もれが会社の独身寮にいたころのこと、とある事件が起こった。
今日はその話を掲載したいと思います。
ちょっと長いので、数日に分けて書きます。
もれは同期で同じ寮に住むY三郎と21時ごろに駅から寮へ向かって歩いていた。
すると寮のほうから別の同期Mが歩いてくる。
「おお、M。さてはこれから夕食だな?」
と、簡単に挨拶を済ませて、
そのまま寮の玄関を入る。
寮は玄関を入るとロビーがあり、階段を経て廊下、
各部屋のドアという3階建てのワンルームマンションタイプで
食事は付いていない。
玄関を入って、郵便物やクリーニング上がりのチェックをして階段へ。
階段スペースにはゴミ捨て場があるのだが、
そこでもれの目に見なれぬダンボールが飛びこんできた。
「はて?箱で物を捨てるのは珍しいな・・・。」
箱の横を通り過ぎようとした瞬間、
箱のふたが微妙に開いていて中が見える。
もれとY三郎は同時に「あ!」と立ち止まった。
Y三郎もこの奇妙なダンボールに気づいていたようだ。
ダンボールの中には大量のビデオテープが・・・。
「こ、これはもしや・・・!」
二人で物色してみるとやはりアダルトビデオだ。
しかも市販のものばかり。
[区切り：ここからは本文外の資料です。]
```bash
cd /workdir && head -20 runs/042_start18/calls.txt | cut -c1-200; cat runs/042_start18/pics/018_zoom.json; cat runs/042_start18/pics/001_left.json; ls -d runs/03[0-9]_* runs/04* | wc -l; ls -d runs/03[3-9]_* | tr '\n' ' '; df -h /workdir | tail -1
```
約50本はあっただろうか?
Y三郎ともれは数本ずつ手に取りタイトルを見る。
「マ、マニアック・・・」と
絶句するようなタイトルのものが多い。
もれが手に取ったテープは
スカ○ロビデオ
スカ○ロビデオ
無名女優
スカ○ロビデオ
スカ○ロビデオ
無名女優
スカ○ロビデオ
・・・
という感じだ。
※スカ○ロビデオ=排泄物モノビデオ
Y三郎はというと、やはりスカ○ロビデオの多さにびっくりしている。
15本程度を除いて全てがスカ○ロビデオだった。
※これは10年ほど前の話で、マニア系のジャンルはまだ盛んではなかった。
「とりあえずスカ○ロはいらない。この15本を二人で山分けじゃ~!うはははは」
残り40本のスカ○ロは全て残して、それ以外を全て分配する。
「よし、こうしよう5本と10本に分けてローテーションしよう。」
というY三郎の提案で分配する。
なんで5本と10本なのか。
Y三郎の部屋は同期の出入りが多いため、数が多いと目に付くからだろう。
もれはあまり気にしないので、特に異論はなかった。
そして残ったスカ○ロテープの山を箱に戻しながら
「でも・・・誰が捨てたんだ・・・?」と
ほぼ同時に疑問を発した。
あまりにもスカ○ロに偏りすぎていたためだ。